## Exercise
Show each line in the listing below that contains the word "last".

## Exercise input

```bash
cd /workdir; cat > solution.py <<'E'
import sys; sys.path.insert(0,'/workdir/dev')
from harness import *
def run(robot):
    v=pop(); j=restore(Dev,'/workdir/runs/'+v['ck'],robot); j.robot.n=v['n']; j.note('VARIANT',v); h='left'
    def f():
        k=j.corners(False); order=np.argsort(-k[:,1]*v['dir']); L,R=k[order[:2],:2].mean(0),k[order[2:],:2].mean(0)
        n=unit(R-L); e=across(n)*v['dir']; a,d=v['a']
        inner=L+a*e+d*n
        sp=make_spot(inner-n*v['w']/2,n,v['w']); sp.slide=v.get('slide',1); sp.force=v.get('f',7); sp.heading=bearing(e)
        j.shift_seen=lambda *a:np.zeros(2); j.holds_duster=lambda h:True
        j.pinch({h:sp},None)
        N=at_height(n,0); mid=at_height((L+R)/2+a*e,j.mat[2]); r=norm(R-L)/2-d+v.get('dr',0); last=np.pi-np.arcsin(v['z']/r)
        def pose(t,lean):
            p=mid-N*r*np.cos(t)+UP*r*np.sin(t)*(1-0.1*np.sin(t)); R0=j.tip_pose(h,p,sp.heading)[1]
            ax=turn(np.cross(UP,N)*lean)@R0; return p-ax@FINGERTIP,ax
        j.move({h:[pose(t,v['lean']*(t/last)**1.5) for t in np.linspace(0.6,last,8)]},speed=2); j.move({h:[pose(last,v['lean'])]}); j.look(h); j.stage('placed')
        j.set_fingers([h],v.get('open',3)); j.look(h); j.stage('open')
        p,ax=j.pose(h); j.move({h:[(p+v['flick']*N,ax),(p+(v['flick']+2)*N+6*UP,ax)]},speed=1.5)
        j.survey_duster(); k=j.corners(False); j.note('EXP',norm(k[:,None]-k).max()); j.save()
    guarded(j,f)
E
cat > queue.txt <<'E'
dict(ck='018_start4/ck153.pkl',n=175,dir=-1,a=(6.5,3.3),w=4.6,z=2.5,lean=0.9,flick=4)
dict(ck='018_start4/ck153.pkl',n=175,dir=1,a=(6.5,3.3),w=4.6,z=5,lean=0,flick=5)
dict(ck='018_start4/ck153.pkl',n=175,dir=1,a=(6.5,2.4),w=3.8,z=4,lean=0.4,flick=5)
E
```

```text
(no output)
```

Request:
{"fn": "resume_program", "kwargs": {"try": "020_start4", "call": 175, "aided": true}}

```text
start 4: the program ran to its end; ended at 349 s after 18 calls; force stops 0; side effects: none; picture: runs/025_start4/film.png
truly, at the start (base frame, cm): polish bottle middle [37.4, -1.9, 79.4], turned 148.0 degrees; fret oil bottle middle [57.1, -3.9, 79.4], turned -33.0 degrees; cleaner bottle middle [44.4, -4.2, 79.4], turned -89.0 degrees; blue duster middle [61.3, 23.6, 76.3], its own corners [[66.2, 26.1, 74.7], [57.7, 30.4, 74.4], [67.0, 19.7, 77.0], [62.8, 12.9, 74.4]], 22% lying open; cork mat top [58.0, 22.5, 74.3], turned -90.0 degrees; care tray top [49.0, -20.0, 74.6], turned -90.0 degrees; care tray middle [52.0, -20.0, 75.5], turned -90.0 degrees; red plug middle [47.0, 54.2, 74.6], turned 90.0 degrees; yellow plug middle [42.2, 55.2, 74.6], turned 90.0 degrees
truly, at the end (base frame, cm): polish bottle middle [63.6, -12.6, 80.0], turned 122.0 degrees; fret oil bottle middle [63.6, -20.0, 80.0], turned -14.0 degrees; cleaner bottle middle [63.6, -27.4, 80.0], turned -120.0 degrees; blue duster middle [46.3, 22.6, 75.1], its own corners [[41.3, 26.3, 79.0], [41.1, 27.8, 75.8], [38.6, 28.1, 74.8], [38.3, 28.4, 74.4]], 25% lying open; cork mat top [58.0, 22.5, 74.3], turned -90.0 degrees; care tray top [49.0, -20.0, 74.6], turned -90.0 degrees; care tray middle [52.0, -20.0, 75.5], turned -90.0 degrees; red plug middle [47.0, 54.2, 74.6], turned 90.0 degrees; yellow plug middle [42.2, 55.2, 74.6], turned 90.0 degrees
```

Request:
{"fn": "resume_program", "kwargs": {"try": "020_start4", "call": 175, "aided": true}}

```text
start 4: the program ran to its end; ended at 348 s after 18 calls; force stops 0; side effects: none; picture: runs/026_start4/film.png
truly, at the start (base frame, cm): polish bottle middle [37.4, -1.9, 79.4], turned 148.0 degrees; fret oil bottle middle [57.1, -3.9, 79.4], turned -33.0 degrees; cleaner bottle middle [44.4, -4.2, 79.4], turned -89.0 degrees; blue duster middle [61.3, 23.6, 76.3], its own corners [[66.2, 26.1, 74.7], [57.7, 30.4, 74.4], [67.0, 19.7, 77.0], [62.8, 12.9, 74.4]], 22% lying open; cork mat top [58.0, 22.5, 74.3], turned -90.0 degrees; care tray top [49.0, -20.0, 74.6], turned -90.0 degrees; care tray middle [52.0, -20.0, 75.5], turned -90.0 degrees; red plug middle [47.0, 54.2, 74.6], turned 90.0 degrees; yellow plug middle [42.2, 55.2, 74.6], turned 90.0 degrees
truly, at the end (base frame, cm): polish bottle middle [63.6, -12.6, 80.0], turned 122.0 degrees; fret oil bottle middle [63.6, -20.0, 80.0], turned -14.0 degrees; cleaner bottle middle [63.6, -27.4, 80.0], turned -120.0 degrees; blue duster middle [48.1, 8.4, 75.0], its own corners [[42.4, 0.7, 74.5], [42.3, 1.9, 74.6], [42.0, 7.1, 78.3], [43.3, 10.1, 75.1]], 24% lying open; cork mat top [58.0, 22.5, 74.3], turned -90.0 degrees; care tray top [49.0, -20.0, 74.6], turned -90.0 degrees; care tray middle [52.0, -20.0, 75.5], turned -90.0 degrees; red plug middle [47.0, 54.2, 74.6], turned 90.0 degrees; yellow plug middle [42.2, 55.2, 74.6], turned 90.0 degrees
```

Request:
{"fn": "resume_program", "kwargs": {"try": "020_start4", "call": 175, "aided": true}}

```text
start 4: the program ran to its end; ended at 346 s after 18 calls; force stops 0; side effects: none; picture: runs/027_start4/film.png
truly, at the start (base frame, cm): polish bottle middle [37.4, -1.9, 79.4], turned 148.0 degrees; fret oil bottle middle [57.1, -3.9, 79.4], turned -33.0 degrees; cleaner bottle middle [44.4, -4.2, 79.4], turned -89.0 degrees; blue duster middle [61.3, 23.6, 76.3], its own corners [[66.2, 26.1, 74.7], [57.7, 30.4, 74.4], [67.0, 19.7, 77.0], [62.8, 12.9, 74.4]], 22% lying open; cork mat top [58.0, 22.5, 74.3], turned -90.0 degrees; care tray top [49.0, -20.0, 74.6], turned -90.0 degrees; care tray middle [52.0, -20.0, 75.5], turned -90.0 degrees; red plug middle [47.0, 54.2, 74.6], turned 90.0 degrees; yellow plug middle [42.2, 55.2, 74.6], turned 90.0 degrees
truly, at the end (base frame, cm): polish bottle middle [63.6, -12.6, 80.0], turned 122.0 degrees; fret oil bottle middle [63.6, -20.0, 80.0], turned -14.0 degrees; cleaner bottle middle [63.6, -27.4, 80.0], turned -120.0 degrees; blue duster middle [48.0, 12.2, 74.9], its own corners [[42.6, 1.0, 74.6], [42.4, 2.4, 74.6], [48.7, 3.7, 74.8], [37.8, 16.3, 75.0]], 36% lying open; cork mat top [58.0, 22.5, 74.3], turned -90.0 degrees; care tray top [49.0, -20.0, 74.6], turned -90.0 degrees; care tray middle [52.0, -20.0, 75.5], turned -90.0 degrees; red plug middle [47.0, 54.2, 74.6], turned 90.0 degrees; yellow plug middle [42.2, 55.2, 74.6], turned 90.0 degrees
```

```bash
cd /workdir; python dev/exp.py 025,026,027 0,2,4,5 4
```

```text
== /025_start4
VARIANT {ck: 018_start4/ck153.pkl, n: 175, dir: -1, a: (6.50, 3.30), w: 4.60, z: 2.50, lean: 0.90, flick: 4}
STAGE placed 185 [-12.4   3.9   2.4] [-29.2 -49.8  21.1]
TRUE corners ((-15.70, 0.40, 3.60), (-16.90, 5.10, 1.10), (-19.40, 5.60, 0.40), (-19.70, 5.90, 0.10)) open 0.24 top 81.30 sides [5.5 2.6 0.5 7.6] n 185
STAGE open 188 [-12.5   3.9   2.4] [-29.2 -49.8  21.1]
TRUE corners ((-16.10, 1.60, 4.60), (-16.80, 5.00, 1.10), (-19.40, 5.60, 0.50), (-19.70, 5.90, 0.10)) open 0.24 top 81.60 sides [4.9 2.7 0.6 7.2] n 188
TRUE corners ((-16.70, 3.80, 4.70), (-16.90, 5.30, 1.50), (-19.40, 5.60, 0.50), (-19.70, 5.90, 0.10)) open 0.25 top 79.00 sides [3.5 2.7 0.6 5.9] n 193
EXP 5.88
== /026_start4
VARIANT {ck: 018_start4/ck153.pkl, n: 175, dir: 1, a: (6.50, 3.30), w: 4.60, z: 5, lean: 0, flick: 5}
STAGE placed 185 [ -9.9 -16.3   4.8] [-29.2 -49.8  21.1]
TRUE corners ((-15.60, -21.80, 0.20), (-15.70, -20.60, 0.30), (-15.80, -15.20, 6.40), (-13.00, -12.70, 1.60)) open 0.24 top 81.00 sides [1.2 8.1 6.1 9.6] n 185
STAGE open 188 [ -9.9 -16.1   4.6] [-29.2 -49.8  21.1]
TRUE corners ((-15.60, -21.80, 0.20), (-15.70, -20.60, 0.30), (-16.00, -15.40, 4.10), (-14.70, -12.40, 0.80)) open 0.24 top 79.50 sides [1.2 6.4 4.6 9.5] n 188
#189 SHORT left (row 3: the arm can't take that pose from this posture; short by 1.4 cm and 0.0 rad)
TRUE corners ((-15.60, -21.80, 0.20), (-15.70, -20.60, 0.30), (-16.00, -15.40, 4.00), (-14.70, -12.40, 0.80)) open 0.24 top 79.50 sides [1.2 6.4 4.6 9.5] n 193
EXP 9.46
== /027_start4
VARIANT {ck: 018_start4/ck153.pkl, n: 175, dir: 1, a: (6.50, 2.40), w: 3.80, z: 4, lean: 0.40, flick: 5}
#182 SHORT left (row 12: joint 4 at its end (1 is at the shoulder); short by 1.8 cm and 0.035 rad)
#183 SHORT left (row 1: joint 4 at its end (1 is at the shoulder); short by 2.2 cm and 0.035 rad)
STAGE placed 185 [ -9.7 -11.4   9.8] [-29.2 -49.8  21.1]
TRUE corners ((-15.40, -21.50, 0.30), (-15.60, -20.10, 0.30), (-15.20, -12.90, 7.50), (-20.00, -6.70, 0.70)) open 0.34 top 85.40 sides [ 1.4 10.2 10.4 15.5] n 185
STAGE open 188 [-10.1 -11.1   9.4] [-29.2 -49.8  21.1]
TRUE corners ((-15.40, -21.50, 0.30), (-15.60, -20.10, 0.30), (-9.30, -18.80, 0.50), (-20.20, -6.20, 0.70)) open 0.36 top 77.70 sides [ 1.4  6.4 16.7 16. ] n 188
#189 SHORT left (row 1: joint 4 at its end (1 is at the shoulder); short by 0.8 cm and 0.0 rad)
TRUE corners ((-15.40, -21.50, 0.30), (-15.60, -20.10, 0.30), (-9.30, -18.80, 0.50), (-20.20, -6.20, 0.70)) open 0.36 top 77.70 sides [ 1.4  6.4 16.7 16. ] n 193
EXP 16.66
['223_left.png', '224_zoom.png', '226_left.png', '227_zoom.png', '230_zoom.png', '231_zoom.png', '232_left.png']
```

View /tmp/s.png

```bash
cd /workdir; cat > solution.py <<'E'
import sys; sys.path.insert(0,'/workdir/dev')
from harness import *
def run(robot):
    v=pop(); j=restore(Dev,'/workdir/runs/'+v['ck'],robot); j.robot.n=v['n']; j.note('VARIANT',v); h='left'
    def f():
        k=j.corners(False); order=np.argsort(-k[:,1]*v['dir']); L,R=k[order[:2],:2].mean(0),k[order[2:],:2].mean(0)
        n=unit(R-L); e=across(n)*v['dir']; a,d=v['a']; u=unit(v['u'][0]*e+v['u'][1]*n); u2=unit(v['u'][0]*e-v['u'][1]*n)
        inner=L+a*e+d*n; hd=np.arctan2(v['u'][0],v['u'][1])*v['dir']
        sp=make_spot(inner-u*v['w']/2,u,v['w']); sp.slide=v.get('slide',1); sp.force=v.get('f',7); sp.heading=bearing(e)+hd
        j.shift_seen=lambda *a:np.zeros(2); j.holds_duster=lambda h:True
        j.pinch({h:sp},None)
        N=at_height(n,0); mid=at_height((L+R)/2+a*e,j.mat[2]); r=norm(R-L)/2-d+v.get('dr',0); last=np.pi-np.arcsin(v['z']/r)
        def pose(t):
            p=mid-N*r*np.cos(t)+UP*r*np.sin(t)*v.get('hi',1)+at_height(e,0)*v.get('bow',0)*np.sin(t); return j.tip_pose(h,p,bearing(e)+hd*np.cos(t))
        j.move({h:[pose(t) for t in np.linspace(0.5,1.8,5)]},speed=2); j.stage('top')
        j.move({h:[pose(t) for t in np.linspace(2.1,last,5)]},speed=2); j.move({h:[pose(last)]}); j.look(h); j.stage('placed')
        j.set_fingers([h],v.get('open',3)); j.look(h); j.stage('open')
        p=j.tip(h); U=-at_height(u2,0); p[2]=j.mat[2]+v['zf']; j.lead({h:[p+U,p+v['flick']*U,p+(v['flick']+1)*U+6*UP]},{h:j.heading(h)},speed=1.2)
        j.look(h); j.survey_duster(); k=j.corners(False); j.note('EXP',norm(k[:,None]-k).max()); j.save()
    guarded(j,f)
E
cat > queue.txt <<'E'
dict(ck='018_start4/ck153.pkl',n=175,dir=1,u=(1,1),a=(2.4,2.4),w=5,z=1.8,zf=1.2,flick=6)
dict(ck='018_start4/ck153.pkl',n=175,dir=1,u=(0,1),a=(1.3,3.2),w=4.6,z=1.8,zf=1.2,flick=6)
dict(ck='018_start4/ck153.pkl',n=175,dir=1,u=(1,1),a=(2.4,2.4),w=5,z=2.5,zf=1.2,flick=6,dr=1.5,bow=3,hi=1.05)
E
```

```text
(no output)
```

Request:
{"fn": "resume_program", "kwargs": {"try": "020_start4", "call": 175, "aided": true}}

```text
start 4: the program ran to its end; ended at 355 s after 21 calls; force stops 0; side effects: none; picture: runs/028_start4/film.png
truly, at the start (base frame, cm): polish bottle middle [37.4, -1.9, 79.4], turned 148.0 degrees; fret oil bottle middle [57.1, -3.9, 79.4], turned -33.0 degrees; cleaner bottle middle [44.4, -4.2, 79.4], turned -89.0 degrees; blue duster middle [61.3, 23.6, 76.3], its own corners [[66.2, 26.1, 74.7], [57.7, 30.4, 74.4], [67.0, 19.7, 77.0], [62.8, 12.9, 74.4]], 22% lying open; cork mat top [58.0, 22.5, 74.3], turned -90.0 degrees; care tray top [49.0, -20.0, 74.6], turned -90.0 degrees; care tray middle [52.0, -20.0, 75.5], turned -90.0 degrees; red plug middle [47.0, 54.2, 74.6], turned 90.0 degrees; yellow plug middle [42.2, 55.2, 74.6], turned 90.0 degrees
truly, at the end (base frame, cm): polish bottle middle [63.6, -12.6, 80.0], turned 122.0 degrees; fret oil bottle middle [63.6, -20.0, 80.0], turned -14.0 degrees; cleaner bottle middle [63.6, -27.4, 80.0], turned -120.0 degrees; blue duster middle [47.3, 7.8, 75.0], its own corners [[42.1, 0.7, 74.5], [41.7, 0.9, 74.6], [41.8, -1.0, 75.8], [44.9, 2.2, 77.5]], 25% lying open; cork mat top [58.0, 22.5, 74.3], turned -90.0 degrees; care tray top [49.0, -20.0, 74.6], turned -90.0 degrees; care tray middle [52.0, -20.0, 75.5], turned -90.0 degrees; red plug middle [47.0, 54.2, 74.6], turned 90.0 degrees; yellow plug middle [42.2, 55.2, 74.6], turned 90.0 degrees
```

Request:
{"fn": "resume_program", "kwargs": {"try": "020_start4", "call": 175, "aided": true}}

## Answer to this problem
        N=at_height(n,0); mid=at_height((L+R)/2+a*e,j.mat[2]); r=norm(R-L)/2-d+v.get('dr',0); last=np.pi-np.arcsin(v['z']/r)
        j.move({h:[pose(t,v['lean']*(t/last)**1.5) for t in np.linspace(0.6,last,8)]},speed=2); j.move({h:[pose(last,v['lean'])]}); j.look(h); j.stage('placed')
        N=at_height(n,0); mid=at_height((L+R)/2+a*e,j.mat[2]); r=norm(R-L)/2-d+v.get('dr',0); last=np.pi-np.arcsin(v['z']/r)
        j.move({h:[pose(t) for t in np.linspace(2.1,last,5)]},speed=2); j.move({h:[pose(last)]}); j.look(h); j.stage('placed')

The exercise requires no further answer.